Of the lines I am talking about, two are from Badea and the third is from Islamic Development Bank. The two Badea lines include the $10m (Shs35.8b) trade finance line which is a one year line but revolving for two years. Essentially, it is going to run for two years but we are going to have regular discussions. Trade finance requires a lot of money and in short term, so it is supposed to be taken and we looked at taking this line to support the companies that we finance on long-term so that we also come in and support them on credit finance.
The other one is a $6m (Shs21.5b) line for long-term financing and it is an eight-year facility from Badea while the third line is a $10m (Shs35.8b) line for asset financing from Islamic Development Bank to run for 10 years.
We got an asset financing tool to help us to support customers whose collateral may not be sufficient at the time. We are majorly targeting the Small and Medium Enterprises.
The approval of this application by Parliament came off as a huge milestone for UDB. Why is this so?
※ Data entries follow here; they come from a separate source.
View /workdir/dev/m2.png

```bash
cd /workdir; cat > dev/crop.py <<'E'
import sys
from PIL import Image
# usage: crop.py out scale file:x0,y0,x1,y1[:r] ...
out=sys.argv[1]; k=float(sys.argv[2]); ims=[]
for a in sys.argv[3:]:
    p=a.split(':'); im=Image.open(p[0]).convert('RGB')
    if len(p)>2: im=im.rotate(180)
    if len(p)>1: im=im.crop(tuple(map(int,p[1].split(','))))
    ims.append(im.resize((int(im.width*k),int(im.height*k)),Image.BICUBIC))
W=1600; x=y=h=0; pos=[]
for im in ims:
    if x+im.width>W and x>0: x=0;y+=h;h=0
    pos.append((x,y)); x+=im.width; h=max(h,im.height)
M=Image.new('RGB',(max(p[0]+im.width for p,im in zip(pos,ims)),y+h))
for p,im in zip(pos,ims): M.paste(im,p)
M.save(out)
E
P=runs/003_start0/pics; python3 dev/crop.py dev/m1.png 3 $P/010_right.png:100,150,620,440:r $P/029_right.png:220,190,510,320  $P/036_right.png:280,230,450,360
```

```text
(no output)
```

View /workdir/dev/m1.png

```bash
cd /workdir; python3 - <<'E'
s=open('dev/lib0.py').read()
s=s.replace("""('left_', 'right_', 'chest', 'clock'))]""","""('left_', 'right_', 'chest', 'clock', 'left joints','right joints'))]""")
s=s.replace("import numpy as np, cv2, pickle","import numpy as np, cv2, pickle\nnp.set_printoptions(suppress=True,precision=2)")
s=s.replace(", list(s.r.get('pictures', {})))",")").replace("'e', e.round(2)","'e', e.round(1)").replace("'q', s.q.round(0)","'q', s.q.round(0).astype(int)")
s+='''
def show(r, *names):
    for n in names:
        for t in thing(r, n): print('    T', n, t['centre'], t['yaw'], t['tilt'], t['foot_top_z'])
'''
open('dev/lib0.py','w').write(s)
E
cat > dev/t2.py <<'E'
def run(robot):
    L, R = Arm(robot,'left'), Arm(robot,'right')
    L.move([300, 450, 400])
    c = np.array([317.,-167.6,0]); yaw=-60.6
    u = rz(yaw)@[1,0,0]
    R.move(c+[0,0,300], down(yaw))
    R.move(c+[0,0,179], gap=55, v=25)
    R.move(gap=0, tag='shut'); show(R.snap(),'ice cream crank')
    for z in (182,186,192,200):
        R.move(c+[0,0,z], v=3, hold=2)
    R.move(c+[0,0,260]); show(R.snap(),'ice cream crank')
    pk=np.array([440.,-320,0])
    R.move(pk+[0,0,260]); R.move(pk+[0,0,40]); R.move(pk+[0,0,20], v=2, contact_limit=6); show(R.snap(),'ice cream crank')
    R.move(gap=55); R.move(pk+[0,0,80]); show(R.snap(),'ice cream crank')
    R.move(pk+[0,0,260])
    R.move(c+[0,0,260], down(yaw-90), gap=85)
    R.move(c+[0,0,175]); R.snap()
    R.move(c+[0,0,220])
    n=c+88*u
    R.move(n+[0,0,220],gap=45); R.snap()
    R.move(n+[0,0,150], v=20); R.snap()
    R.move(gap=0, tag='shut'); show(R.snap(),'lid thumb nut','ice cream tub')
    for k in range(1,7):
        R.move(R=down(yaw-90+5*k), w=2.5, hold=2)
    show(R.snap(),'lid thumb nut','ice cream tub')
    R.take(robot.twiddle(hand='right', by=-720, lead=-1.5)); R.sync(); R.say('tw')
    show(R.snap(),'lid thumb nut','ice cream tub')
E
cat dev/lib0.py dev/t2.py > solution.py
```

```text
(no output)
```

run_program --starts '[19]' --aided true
In its history, the bank had never gone to Parliament for more than one line of credit. These lines of credit take a while to close. Going to Parliament to seek approval which by the way is not approval for government to borrow, we took up these lines of credit with the support of government which offered to avail a guarantee.
When the government offers a guarantee, the component in pricing of a sovereign guarantee is waived. We do not anticipate that we will fail on these lines of credit because of what we have done in the last four years. We have done a lot to prepare the bank to float on its own in the next years.
What are UDB’s priority sectors in terms of financing?
Our key sectors of financing include agriculture and agribusiness especially focusing on products that would enhance exports and essentially bring in foreign exchange or any areas that would by way of import substitution enable the reduction of pressure on the Shilling.
We are looking at tourism, manufacturing and processing, health sector, education, mining though we do not have the capacity to do the gigantic projects. So we are looking at exploration of mining, extraction and other support functions that come into play and we will need financing.
All the business community needs is the technical assistance, and financial support at affordable and long-term pricing. Through partnerships, the bank is looking at how it can reduce the financing pressure on itself.
We are in discussions with John Deere which sells agriculture implements in the area of primary production. With John Deere’s financial fund, we are trying to see how best we can avail services to the farmers.
How will the country benefit from the capitalisation of UDB?
We have negotiated very good terms with the DFIs. Because from the borrowing side the terms are very favorable, we believe we can pass on good terms to our customers in the private sector.
Because of the tenures, prices, terms, we can still afford to avail long-term financing. Long-term financing is not something that is easily availed by the commercial banks. While commercial banks are fairly liquid, we do not take deposits and that in a way marginalises us in the aspect of availing liquidity for on-lending.
But again it has got its pros and cons because of the fact that we are a national bank, very many international DFIs are very willing and committed to working with UDB.
In fact, everybody who goes to DFI to borrow for whichever size of investment, they will refer you to UDB. That recognition and support from government has given us an extra edge on seeking favourable terms of finance from these DFIs.
One of the things we are focused on doing as well is to support our customers but also being very vigilant on monitoring and evaluation because if we do not do this on the projects that we finance, we will not have a story to tell and we will not convince other people to come aboard.
We are in a society with many informal businesses but once people get to know that there is registered progress in the sector, other players will come on board.